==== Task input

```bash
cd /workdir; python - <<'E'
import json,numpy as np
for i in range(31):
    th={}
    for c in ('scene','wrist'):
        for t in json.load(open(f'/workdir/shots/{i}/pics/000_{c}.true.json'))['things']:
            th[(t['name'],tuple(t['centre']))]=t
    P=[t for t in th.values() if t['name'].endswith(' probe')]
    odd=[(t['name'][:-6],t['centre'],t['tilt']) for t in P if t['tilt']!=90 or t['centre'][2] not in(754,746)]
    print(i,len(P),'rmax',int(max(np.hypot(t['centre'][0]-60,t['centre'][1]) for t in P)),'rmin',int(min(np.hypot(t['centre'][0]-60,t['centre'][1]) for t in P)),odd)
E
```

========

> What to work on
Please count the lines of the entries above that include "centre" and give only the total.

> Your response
3